2. The emission method of a fuel evaporative emission control system for a hybrid vehicle as defined in claim 1, comprising:

fuel adsorption control: the ECU (2) is used for controlling the ventilation stop valve (5) to be closed, so that fuel evaporation control is realized, the pressure in the low-pressure oil tank (7) is monitored in real time through the oil tank pressure sensor (10), and a desorption program is started after the oil tank pressure sensor (10) reaches a calibrated pressure value;

and (3) fuel desorption control: the electromagnetic valve (3) of the carbon tank and the ventilation stop valve (5) of the carbon tank are controlled to be closed simultaneously through the ECU (2), a certain amount of fuel steam can be generated in the low-pressure oil tank (7) due to the volatilization characteristic of fuel under the conditions of refueling, running or insolation, and the pressure in the low-pressure oil tank (7) can be increased after the fuel steam is generated; under the combined action of pressure and active carbon in the carbon tank, fuel steam enters the carbon tank (4) through an adsorption pipeline (14) and is adsorbed on the active carbon in the carbon tank (4).

3. The emission method of a fuel evaporation emission control system for a hybrid vehicle according to claim 2, wherein the desorption procedure is as follows: when the ECU (2) judges that the desorption program is activated, the ECU (2) controls the engine (1) to work under a stable working condition, then sequentially controls the carbon tank ventilation stop valve (5) and the carbon tank electromagnetic valve (3) to be opened, fresh air enters the carbon tank (4) through the air filter (6) under the air suction effect of the engine (1), fuel steam stored in the carbon tank (4) is changed into mixed gas, and the mixed gas enters the engine (1) through the desorption pipeline (15) to participate in the combustion of the engine (1).

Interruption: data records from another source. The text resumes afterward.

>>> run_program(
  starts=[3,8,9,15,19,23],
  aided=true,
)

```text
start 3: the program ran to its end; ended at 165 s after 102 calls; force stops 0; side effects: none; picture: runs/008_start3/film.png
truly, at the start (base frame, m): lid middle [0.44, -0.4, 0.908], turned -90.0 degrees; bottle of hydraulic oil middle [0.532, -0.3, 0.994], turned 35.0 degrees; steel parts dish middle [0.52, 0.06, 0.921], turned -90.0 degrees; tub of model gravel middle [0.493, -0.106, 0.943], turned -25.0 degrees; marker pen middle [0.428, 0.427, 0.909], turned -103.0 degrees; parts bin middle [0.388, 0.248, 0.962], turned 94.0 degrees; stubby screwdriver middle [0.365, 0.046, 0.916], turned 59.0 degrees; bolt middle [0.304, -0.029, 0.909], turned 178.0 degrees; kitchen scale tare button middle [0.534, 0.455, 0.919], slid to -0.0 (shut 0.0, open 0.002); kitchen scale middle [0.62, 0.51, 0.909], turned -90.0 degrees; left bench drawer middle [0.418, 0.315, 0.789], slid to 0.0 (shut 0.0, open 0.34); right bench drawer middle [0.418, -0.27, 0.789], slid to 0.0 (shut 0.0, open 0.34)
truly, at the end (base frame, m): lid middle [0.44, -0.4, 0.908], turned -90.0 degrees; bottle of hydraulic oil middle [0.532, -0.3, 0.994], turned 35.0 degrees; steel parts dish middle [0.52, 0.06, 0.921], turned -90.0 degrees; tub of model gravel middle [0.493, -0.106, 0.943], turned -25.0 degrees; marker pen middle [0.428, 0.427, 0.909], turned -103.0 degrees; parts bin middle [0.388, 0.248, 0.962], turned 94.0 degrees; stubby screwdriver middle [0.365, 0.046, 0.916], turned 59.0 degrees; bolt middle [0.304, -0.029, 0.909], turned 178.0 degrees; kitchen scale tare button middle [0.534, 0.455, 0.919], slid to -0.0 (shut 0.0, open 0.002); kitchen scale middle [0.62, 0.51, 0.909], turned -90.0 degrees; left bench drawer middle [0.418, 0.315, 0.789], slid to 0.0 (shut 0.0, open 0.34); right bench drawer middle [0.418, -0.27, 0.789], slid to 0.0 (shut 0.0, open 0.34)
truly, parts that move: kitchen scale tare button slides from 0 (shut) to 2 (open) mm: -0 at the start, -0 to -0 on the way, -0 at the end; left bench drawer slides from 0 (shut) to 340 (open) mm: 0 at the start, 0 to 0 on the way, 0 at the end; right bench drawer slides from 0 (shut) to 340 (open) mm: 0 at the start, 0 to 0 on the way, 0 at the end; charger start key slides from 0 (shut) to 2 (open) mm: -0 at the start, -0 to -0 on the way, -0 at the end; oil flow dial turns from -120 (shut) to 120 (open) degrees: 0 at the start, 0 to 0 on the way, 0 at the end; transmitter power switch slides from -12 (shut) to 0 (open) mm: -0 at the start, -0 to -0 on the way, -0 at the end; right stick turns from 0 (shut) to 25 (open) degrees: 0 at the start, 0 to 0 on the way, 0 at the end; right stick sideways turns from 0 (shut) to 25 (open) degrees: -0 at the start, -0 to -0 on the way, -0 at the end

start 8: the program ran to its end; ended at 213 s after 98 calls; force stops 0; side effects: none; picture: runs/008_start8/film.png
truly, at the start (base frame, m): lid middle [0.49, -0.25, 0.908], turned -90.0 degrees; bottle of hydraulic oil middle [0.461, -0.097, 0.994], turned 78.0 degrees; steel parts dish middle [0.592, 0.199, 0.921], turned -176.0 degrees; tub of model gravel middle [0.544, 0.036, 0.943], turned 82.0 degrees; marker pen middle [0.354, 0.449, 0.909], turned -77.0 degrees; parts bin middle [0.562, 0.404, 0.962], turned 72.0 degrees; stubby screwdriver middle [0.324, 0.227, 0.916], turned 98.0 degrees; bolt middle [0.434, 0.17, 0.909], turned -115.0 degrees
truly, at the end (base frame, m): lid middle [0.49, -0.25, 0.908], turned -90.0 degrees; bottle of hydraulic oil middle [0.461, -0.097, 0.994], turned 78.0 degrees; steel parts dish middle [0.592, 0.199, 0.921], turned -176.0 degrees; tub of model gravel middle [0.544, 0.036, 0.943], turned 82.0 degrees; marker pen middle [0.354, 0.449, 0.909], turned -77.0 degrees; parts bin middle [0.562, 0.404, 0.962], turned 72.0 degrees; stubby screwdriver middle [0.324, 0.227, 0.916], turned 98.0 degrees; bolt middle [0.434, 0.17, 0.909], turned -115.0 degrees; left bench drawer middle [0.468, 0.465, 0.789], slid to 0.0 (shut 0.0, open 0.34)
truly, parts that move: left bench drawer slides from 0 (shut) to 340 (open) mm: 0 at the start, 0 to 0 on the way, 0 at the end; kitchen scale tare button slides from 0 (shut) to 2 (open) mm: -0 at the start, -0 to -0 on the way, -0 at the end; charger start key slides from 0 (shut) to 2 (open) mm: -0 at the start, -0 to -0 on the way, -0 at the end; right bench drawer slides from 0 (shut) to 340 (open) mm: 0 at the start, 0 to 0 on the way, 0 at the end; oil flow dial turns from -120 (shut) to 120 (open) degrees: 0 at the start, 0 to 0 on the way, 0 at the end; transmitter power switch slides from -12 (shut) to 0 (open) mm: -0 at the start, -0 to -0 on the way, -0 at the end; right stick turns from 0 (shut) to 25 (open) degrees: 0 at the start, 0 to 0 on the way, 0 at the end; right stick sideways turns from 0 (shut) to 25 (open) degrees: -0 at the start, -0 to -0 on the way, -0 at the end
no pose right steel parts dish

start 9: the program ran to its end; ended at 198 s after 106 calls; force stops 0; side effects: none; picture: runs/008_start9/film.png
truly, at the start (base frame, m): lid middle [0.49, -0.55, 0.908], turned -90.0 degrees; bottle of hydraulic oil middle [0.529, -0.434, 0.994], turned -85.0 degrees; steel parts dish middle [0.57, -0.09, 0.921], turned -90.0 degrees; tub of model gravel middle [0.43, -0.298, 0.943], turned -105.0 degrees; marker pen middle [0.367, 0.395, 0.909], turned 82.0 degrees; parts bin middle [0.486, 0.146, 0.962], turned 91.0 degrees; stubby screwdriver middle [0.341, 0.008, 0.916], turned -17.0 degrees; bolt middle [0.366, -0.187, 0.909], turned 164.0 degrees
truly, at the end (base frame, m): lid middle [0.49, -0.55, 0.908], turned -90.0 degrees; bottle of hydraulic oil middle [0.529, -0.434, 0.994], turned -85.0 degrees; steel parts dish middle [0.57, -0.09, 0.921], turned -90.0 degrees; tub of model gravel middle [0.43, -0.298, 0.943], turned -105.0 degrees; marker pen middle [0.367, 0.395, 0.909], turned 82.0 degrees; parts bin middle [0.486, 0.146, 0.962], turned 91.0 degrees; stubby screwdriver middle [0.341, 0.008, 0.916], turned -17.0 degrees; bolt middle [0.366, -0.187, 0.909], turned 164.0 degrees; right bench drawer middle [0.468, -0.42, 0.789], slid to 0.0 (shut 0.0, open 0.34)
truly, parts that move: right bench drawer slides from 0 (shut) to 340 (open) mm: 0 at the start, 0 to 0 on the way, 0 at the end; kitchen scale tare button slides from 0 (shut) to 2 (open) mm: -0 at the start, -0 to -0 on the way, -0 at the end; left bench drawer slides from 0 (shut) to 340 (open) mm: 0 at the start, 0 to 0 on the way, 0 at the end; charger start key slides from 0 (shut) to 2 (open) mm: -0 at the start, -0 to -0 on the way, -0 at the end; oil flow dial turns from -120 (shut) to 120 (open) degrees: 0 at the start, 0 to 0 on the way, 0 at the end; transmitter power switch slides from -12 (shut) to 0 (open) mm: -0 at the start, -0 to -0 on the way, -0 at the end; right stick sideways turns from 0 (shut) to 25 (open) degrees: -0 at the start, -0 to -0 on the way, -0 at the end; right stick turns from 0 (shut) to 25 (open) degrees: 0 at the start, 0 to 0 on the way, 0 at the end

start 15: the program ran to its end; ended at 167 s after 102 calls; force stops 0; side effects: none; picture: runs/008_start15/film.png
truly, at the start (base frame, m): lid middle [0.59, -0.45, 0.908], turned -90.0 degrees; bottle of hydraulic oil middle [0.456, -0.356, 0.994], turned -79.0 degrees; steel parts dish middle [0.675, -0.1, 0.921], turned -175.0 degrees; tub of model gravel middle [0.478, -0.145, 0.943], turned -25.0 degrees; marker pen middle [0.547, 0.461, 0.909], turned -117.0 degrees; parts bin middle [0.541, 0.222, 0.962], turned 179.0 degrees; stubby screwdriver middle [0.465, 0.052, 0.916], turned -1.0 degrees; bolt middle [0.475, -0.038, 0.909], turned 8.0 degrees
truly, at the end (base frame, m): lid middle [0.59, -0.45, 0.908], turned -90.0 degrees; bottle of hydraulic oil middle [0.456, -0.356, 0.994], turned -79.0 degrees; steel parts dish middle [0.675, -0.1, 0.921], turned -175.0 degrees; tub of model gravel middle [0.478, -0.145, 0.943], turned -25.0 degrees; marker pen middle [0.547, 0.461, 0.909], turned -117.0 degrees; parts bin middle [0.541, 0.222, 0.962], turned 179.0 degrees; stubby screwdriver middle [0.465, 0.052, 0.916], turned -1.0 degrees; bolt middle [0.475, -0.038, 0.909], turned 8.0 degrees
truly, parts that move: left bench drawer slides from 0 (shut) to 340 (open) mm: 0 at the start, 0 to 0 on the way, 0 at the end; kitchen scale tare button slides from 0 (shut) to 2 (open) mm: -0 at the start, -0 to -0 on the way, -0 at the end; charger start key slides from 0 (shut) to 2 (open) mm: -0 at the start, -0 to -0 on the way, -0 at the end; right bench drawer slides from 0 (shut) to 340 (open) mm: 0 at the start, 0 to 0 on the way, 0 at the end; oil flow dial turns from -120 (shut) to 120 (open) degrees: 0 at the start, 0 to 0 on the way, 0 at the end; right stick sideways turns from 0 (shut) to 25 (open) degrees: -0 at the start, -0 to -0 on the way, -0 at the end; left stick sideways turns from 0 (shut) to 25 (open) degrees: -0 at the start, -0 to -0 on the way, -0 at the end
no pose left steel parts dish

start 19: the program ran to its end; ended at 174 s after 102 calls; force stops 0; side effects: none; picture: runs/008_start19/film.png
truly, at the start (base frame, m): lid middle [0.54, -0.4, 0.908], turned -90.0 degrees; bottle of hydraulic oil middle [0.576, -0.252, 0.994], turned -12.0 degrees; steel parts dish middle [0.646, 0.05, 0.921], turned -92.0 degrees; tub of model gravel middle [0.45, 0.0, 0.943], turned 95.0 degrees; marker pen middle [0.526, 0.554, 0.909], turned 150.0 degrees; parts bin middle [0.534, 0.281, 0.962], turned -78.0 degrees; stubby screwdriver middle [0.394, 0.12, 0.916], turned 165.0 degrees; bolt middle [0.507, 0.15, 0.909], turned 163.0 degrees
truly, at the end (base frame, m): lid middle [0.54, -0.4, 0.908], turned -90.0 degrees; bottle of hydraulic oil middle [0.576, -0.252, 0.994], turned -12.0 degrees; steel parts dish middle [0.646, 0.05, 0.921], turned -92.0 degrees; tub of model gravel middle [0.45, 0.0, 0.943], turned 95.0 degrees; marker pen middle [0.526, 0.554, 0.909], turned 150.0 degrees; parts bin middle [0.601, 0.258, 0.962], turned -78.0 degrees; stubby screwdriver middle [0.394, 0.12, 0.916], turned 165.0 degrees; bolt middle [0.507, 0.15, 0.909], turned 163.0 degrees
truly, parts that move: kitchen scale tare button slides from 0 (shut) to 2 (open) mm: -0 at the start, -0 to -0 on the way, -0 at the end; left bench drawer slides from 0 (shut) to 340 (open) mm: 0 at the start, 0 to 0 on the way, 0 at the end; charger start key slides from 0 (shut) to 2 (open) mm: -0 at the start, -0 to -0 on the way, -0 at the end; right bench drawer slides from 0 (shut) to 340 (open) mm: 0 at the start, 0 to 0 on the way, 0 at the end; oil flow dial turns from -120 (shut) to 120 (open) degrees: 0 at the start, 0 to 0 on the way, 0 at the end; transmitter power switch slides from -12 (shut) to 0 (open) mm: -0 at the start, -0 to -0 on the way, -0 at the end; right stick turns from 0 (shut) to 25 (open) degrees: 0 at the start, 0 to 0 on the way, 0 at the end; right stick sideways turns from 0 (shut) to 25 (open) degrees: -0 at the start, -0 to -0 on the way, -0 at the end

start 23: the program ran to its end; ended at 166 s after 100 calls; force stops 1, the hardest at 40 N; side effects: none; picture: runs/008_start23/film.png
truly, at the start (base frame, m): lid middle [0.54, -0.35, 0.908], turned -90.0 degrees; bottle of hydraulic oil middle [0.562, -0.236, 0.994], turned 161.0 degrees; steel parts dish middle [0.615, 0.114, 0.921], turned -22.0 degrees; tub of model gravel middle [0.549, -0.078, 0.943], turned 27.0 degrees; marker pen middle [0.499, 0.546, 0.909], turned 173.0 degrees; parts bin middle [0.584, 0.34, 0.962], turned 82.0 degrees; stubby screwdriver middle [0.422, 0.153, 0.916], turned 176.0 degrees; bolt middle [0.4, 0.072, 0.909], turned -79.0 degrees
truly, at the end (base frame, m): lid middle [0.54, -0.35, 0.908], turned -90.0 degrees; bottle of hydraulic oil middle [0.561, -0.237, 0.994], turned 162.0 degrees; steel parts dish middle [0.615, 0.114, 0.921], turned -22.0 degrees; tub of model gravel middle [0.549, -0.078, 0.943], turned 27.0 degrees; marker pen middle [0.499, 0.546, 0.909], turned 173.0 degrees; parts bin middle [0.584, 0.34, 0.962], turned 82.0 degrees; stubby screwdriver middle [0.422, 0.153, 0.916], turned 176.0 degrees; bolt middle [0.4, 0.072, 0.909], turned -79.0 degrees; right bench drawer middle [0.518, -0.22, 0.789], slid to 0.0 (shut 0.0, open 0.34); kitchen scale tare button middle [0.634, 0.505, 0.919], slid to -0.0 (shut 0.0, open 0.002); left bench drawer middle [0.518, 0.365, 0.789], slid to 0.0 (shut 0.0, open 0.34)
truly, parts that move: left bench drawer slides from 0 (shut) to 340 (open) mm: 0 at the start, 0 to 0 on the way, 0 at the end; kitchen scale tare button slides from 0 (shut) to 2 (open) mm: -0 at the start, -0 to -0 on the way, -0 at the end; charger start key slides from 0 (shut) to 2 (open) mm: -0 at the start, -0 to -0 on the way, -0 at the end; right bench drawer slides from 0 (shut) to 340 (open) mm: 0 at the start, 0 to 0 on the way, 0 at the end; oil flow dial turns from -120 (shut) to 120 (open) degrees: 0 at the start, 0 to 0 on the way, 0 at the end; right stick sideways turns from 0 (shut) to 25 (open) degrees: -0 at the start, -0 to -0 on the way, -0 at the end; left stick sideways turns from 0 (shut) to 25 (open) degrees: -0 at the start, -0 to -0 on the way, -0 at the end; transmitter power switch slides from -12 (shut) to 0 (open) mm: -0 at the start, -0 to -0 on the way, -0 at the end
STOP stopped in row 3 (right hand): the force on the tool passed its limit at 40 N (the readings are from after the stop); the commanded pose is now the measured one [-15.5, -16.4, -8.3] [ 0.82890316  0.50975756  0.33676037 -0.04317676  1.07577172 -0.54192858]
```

4. The use of a hybrid vehicle fuel evaporative emissions control system as defined in claim 1 for fuel tank leak detection, including desorption diagnostics and adsorption diagnostics.

5. The application of the fuel evaporation and emission control system of the hybrid vehicle type according to claim 4, wherein before the desorption diagnosis is started, the ECU (2) controls the carbon tank ventilation stop valve (5) to be closed, and simultaneously controls the carbon tank electromagnetic valve (3) to be opened for desorption, and due to the closing of the ventilation stop valve (5), the engine can only be pumped from the low-pressure oil tank (7), the pressure in the low-pressure oil tank (7) can be reduced in the pumping process, and the ECU (2) determines whether the leakage phenomenon exists in the low-pressure oil tank (7), the carbon tank (4), the adsorption pipeline (14) and the desorption pipeline (15) by monitoring the pressure change condition in the low-pressure oil tank (7) in real time.

6. The application of the fuel evaporation and emission control system for the hybrid vehicle type according to claim 4, wherein the adsorption diagnosis is that after the adsorption program is started, the pressure in the low-pressure oil tank (7) can be gradually increased due to the volatilization effect of fuel steam, and the ECU (2) judges whether the leakage phenomenon exists in the low-pressure oil tank (7), the carbon tank (4), the adsorption pipeline (14) and the desorption pipeline (15) by monitoring the pressure change condition in the low-pressure oil tank (7) in real time.